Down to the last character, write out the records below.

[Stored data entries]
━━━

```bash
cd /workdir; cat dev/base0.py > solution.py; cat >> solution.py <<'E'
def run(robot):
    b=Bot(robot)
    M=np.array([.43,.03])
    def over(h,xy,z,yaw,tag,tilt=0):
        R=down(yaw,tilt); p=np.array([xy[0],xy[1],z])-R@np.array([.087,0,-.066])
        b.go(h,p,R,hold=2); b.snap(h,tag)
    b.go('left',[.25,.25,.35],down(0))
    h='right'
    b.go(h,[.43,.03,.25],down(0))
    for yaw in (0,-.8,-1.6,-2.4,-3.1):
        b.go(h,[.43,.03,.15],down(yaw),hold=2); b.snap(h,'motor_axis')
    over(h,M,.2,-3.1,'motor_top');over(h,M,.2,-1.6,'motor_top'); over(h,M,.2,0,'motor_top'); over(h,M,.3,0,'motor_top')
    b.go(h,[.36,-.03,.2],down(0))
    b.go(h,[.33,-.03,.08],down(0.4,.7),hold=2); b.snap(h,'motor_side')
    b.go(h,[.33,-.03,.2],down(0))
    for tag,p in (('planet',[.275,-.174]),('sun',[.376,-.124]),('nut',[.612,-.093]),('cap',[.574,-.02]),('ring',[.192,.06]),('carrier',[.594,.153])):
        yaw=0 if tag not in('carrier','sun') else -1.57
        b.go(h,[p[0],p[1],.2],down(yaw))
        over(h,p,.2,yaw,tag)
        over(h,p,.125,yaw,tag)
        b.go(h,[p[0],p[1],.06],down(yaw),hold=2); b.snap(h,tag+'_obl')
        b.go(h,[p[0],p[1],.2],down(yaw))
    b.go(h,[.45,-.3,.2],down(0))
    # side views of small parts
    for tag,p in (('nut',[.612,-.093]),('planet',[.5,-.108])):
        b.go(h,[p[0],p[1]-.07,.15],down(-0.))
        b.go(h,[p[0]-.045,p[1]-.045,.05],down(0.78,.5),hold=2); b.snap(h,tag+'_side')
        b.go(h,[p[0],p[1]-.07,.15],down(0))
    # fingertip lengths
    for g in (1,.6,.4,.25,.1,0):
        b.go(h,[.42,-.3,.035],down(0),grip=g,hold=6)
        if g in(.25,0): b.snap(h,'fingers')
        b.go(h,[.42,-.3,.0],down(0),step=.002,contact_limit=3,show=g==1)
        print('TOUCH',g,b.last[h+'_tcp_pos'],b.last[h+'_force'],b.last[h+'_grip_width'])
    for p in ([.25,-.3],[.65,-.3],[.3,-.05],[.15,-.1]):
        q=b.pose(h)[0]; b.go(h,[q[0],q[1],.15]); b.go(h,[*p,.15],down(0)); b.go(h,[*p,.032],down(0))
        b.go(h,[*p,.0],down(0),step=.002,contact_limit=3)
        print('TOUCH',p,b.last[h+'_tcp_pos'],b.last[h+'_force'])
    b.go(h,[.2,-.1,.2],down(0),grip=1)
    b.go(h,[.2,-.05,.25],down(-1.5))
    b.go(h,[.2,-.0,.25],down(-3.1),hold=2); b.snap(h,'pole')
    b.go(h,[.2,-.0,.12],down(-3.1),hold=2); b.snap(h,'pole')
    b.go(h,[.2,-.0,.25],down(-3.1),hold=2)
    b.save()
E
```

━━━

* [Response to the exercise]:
```bash
cd /workdir; cat dev/base0.py > solution.py; cat >> solution.py <<'E'
def run(robot):
    b=Bot(robot)
    M=np.array([.43,.03])
    def over(h,xy,z,yaw,tag,tilt=0):
        R=down(yaw,tilt); p=np.array([xy[0],xy[1],z])-R@np.array([.087,0,-.066])
        b.go(h,p,R,hold=2); b.snap(h,tag)
    b.go('left',[.25,.25,.35],down(0))
    h='right'
    b.go(h,[.43,.03,.25],down(0))
    for yaw in (0,-.8,-1.6,-2.4,-3.1):
        b.go(h,[.43,.03,.15],down(yaw),hold=2); b.snap(h,'motor_axis')
    over(h,M,.2,-3.1,'motor_top');over(h,M,.2,-1.6,'motor_top'); over(h,M,.2,0,'motor_top'); over(h,M,.3,0,'motor_top')
    b.go(h,[.36,-.03,.2],down(0))
    b.go(h,[.33,-.03,.08],down(0.4,.7),hold=2); b.snap(h,'motor_side')
    b.go(h,[.33,-.03,.2],down(0))
    for tag,p in (('planet',[.275,-.174]),('sun',[.376,-.124]),('nut',[.612,-.093]),('cap',[.574,-.02]),('ring',[.192,.06]),('carrier',[.594,.153])):
        yaw=0 if tag not in('carrier','sun') else -1.57
        b.go(h,[p[0],p[1],.2],down(yaw))
        over(h,p,.2,yaw,tag)
        over(h,p,.125,yaw,tag)
        b.go(h,[p[0],p[1],.06],down(yaw),hold=2); b.snap(h,tag+'_obl')
        b.go(h,[p[0],p[1],.2],down(yaw))
    b.go(h,[.45,-.3,.2],down(0))
    # side views of small parts
    for tag,p in (('nut',[.612,-.093]),('planet',[.5,-.108])):
        b.go(h,[p[0],p[1]-.07,.15],down(-0.))
        b.go(h,[p[0]-.045,p[1]-.045,.05],down(0.78,.5),hold=2); b.snap(h,tag+'_side')
        b.go(h,[p[0],p[1]-.07,.15],down(0))
    # fingertip lengths
    for g in (1,.6,.4,.25,.1,0):
        b.go(h,[.42,-.3,.035],down(0),grip=g,hold=6)
        if g in(.25,0): b.snap(h,'fingers')
        b.go(h,[.42,-.3,.0],down(0),step=.002,contact_limit=3,show=g==1)
        print('TOUCH',g,b.last[h+'_tcp_pos'],b.last[h+'_force'],b.last[h+'_grip_width'])
    for p in ([.25,-.3],[.65,-.3],[.3,-.05],[.15,-.1]):
        q=b.pose(h)[0]; b.go(h,[q[0],q[1],.15]); b.go(h,[*p,.15],down(0)); b.go(h,[*p,.032],down(0))
        b.go(h,[*p,.0],down(0),step=.002,contact_limit=3)
        print('TOUCH',p,b.last[h+'_tcp_pos'],b.last[h+'_force'])
    b.go(h,[.2,-.1,.2],down(0),grip=1)
    b.go(h,[.2,-.05,.25],down(-1.5))
    b.go(h,[.2,-.0,.25],down(-3.1),hold=2); b.snap(h,'pole')
    b.go(h,[.2,-.0,.12],down(-3.1),hold=2); b.snap(h,'pole')
    b.go(h,[.2,-.0,.25],down(-3.1),hold=2)
    b.save()
E
```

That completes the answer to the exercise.